Tutto iniziò a marzo 2013, quando per curiosità, io e mio marito ci siamo iscritti al corso intitolato “La panificazione domestica” organizzato da Slow Food in collaborazione con la Dispensa Pani e Vini di Torbiato di Adro (Bs). Due serate in cui scoprire attraverso il Mastro Panettiere Davide Longoni le tecniche ed i trucchi per produrre un buon pane fatto in casa. Confesso che prima di quel corso, avevo provato più volte a fare il pane a casa, sia con le classiche macchine che si trovano ovunque in commercio che senza. Il risultato però non è mai stato soddisfacente, a volte il pane aveva un peso tale che avrebbe potuto uccidere qualcuno 😉 altre invece sembrava pancarrè. Insomma come un famoso Santo che di nome faceva Tommaso ho voluto provare con le mie mani a fare un pane degno di essere chiamato tale. E devo dire che questo è stato uno dei corsi più utili che abbia mai fatto visto che da allora non ho più comprato un solo panino!

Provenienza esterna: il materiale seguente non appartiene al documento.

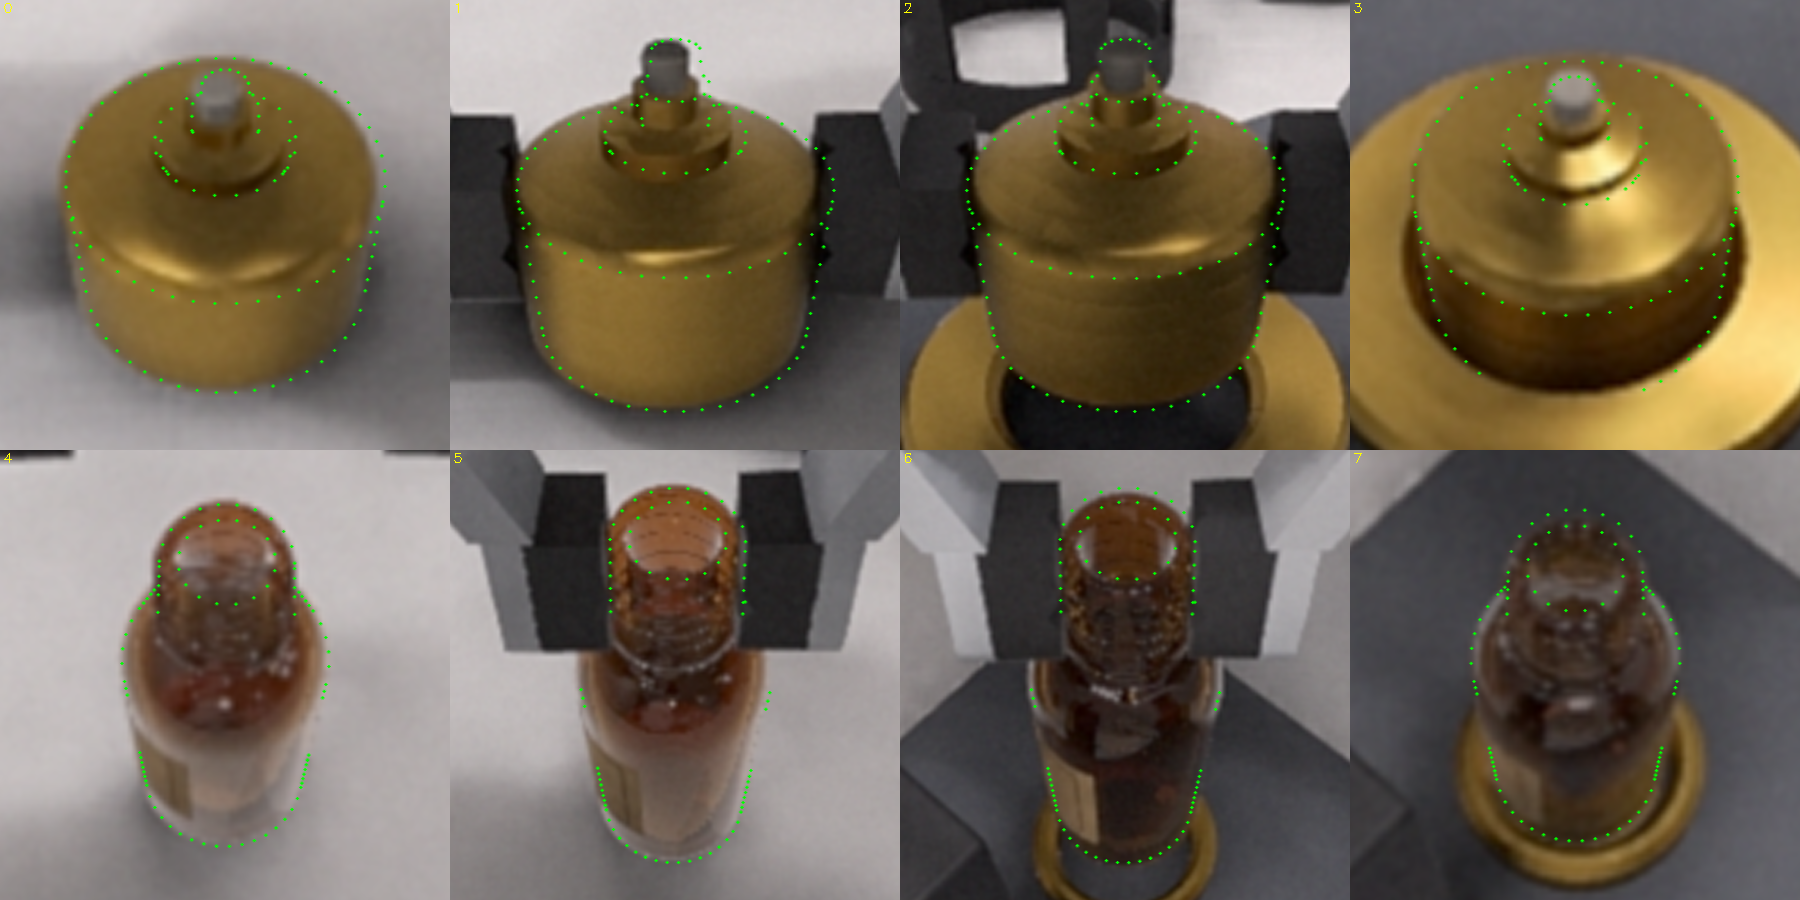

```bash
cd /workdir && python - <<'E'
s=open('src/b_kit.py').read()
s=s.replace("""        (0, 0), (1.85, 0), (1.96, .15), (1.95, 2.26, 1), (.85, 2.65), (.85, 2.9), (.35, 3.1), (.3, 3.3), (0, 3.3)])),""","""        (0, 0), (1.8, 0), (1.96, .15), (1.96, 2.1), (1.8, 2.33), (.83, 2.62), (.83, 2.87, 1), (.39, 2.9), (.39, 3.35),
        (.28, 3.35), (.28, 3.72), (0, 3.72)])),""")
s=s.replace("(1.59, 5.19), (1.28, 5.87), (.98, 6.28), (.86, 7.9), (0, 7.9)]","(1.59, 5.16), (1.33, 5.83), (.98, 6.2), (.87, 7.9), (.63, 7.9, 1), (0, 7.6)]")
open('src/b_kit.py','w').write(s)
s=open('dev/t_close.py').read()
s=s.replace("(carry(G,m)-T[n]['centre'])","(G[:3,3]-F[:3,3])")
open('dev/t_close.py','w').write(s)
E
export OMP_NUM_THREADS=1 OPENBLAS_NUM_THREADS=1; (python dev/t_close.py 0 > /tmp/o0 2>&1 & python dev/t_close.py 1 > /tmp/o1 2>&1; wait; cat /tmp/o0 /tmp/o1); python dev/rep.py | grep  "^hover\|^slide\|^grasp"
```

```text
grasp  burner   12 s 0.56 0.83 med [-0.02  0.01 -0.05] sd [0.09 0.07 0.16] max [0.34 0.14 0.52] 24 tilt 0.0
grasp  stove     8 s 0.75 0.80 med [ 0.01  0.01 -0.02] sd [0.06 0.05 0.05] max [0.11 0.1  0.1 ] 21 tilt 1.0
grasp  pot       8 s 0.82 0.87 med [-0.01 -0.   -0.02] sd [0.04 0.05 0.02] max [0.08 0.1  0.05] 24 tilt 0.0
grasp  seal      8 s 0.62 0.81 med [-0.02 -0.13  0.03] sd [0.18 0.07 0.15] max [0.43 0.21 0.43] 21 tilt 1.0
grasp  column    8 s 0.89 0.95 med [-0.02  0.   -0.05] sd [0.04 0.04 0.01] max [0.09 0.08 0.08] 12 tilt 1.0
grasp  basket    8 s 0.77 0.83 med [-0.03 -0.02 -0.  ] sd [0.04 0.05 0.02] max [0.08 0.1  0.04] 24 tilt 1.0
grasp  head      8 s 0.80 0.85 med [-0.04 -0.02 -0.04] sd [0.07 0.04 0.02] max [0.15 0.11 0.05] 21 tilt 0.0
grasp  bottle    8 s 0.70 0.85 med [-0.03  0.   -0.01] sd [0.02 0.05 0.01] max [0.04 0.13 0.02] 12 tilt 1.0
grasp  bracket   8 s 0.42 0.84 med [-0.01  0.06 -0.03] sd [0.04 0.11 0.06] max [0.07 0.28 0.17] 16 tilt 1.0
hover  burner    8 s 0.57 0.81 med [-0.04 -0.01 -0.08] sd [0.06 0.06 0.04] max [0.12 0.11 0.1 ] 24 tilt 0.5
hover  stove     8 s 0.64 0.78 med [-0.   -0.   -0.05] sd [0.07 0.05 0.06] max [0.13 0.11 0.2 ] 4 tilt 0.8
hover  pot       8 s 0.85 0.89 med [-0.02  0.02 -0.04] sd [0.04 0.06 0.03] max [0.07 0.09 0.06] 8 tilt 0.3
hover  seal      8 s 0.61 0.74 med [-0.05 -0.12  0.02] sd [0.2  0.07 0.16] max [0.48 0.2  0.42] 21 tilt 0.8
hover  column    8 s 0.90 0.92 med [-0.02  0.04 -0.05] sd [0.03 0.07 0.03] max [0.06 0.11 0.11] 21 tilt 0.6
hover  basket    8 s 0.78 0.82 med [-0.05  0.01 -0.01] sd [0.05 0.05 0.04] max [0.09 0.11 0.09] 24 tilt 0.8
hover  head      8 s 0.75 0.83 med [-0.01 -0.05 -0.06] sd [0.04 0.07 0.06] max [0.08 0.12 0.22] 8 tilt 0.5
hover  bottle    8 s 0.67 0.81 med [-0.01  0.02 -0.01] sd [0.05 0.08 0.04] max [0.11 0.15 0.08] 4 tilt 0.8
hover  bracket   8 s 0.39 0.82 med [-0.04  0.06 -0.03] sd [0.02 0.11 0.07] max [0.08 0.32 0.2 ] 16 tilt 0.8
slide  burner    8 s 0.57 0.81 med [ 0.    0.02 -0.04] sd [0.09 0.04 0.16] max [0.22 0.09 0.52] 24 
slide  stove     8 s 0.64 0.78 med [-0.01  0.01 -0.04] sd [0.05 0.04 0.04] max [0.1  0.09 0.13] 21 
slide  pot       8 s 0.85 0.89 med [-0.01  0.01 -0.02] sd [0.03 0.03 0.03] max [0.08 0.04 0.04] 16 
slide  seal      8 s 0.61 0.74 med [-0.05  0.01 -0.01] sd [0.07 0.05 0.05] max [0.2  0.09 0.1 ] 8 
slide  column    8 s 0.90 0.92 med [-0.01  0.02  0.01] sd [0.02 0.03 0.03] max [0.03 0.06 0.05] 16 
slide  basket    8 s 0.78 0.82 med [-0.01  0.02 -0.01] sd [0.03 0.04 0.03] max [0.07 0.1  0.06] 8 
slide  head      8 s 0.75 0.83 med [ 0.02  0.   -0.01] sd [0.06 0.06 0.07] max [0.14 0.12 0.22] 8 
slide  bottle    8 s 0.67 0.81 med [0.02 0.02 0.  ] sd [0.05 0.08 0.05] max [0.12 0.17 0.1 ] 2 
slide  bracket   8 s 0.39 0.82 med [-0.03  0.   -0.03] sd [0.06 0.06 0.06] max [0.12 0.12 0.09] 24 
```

Dopo varie sperimentazioni per la produzione di un buon pane, dal gusto classico tipo pugliese, quella che applico attualmente prevede:

250 gr di lievito madre

350 gr di farina 0

200 gr di farina Manitoba

200 gr di acqua tiepida

6 gr di malto

1 cucchiaio di olio EVO

11 gr di sale fino (ricordate che il sale nel pane corrisponde sempre al 2% della farina totale)

Per prima cosa formate una fontana con la farina e nel centro metteteci il lievito madre, una parte dell’acqua, il malto e l’olio, quindi cominciate ad impastare. Quando l’impasto comincia a diventare omogeneo incorporate poco alla volta il sale e continuate ad impastare bagnando con la restante acqua. Quando avrete ottenuto una palla liscia ed elastica sbattete energicamente la palla sul piano da lavoro per una decina di volte (questo è anche un buon metodo per scaricare lo stress 🙂 ). A questo punto procedete con le famose pieghe, ovvero stendete leggermente la palla con le dita e piagate il quattro lati verso il centro a due a due, otterrete nuovamente una palla. Lasciate la parte con le chiusure delle pieghe sul basso e poi procedete con la pirlatura (non è un insulto, consiste semplicemente nel disporre le mani a coppa con al centro l’impasto facendo roteare in senso orario e su se stessa la palla).

pane fatto in casaPonete ora la palla in una ciotola piuttosto capiente, copritela con un canovaccio umido e lasciatela riposare in forno spento per 90 minuti. Trascorso questo tempo l’impasto si sarà duplicato. Ripetete nuovamente la fase delle pieghe e della pirlatura, ponete poi l’impasto nella ciotola, coprite con il canovaccio e lasciate riposare in forno spento per altri 90 minuti. Ora prendete la vostra palla, dividetela in due parti con un tarocco, se lo avete, o semplicemente con un coltello dalla lama affilata. Fate per ciascuna parte così ottenuta le pieghe e la pirlatura e attendete ancora 60 minuti. Nel frattempo accendete il forno a 250°.

Prima di infornare fate dei tagli profondi e netti sul pane. Infornate a 220° e cuocete ciascun pane per almeno 30 minuti (verificate la cottura con uno stuzzicadenti, esattamente come si fa per le torte lievitate).

Questo pane resta fresco per almeno 2 giorni, quello che pensate di non consumare in quell’arco di tempo potete tranquillamente surgelarlo a spicchi e toglierlo di giorno in giorno secondo le necessità (non potrete più fare a meno del suo gusto e del suo profumo fragrante).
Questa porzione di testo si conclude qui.